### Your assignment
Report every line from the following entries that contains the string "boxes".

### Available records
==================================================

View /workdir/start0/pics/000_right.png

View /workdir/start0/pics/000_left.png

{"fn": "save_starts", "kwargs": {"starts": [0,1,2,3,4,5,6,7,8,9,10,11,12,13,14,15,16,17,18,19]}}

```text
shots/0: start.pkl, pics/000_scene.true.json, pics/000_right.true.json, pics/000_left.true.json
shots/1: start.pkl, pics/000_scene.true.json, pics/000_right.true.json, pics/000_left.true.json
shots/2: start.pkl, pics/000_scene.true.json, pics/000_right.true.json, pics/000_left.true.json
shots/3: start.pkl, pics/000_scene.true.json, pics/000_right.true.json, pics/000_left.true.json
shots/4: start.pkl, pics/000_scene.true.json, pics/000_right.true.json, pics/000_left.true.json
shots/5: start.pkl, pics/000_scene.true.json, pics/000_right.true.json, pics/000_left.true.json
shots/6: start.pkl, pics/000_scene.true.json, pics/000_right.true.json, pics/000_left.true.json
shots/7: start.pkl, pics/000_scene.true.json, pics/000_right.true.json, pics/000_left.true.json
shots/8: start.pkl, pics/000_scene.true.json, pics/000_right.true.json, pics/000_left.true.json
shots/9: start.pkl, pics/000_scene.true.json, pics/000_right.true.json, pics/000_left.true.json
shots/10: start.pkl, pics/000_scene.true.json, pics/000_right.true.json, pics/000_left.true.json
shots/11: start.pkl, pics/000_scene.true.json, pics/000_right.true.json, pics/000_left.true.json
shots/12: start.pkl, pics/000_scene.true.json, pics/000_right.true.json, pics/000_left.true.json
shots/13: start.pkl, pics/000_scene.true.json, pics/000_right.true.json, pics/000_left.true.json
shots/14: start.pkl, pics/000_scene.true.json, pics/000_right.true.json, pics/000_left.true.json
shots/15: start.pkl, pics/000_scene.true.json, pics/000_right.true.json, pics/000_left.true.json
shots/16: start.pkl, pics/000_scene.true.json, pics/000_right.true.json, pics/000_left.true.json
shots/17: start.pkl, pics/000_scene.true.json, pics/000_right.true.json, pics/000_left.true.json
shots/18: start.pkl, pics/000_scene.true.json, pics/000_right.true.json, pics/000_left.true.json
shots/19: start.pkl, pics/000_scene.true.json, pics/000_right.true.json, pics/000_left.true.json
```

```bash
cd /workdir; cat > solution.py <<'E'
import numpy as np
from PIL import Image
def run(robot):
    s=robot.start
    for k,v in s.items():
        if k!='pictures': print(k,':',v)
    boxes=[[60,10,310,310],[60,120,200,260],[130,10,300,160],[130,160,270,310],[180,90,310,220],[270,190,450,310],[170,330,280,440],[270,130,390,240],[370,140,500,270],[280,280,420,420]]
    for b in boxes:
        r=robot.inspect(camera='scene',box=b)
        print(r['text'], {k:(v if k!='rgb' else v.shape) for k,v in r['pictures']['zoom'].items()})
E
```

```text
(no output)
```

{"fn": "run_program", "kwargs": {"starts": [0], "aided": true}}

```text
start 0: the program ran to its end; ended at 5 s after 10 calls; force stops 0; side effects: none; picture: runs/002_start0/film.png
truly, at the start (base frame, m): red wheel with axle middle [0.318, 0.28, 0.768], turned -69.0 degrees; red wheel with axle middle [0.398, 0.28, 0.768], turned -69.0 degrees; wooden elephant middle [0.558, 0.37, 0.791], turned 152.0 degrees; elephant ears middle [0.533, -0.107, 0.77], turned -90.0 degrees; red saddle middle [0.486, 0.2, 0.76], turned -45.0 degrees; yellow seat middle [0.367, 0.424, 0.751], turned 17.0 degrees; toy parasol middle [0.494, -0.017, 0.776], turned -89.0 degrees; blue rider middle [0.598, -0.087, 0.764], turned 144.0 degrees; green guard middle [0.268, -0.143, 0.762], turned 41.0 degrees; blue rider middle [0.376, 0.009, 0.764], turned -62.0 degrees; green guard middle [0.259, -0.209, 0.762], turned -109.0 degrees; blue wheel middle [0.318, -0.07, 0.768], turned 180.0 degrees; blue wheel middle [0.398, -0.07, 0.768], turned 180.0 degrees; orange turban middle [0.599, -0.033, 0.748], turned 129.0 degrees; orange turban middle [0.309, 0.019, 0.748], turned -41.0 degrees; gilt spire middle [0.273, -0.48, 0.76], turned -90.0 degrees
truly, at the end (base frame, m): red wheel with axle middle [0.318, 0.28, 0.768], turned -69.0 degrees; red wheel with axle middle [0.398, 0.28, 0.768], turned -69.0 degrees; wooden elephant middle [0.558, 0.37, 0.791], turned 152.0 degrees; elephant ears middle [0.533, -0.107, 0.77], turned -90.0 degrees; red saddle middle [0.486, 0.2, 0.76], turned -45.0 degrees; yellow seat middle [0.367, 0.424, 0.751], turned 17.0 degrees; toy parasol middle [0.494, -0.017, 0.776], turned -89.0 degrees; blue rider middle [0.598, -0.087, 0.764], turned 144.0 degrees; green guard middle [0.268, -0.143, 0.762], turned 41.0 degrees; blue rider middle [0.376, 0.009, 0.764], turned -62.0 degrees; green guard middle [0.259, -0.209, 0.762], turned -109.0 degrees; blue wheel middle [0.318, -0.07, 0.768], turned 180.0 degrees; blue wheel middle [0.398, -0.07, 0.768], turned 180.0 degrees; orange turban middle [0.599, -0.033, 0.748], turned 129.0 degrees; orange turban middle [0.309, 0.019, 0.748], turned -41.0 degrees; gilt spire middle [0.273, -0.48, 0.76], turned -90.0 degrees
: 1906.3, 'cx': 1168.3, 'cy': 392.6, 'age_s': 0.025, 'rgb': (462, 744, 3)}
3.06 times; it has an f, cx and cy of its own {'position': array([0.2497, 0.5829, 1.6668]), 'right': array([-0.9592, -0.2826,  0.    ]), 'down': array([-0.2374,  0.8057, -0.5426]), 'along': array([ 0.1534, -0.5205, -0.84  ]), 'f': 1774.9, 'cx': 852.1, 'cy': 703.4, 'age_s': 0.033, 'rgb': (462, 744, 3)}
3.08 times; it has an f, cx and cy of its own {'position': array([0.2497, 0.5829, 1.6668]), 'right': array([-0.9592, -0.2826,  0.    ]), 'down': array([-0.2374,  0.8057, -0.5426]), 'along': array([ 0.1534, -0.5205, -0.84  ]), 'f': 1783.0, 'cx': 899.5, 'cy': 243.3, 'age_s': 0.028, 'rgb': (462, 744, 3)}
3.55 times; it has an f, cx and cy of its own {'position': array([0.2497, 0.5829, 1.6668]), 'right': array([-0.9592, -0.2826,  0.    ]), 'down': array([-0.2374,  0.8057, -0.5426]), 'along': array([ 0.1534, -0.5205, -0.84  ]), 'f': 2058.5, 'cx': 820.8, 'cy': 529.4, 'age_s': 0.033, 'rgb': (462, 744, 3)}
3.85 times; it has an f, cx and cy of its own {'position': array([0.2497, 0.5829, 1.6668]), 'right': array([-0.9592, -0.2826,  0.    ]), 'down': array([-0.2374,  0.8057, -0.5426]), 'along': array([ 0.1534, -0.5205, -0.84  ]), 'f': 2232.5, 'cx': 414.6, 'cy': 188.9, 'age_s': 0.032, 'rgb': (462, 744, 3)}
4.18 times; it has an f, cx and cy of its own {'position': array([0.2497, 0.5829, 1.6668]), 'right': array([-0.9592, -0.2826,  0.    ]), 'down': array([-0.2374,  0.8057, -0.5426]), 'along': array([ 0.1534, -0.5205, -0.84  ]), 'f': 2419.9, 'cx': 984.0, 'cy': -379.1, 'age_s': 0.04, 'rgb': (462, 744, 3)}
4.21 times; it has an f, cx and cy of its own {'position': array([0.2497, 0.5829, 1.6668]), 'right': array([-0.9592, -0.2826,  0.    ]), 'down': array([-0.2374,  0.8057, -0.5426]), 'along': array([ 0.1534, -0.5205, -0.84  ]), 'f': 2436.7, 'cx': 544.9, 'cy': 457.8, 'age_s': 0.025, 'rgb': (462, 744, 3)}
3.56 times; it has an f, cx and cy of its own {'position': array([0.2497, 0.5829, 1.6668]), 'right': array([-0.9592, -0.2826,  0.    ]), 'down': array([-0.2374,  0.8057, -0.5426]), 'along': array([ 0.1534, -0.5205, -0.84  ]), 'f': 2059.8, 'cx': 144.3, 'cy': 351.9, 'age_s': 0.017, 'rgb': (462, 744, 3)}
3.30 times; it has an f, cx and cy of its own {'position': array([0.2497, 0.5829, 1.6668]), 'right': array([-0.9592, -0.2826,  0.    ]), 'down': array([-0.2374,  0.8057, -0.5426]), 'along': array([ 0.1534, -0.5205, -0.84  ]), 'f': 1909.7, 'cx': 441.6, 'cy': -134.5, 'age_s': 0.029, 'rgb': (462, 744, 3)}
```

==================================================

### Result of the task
    boxes=[[60,10,310,310],[60,120,200,260],[130,10,300,160],[130,160,270,310],[180,90,310,220],[270,190,450,310],[170,330,280,440],[270,130,390,240],[370,140,500,270],[280,280,420,420]]
    for b in boxes:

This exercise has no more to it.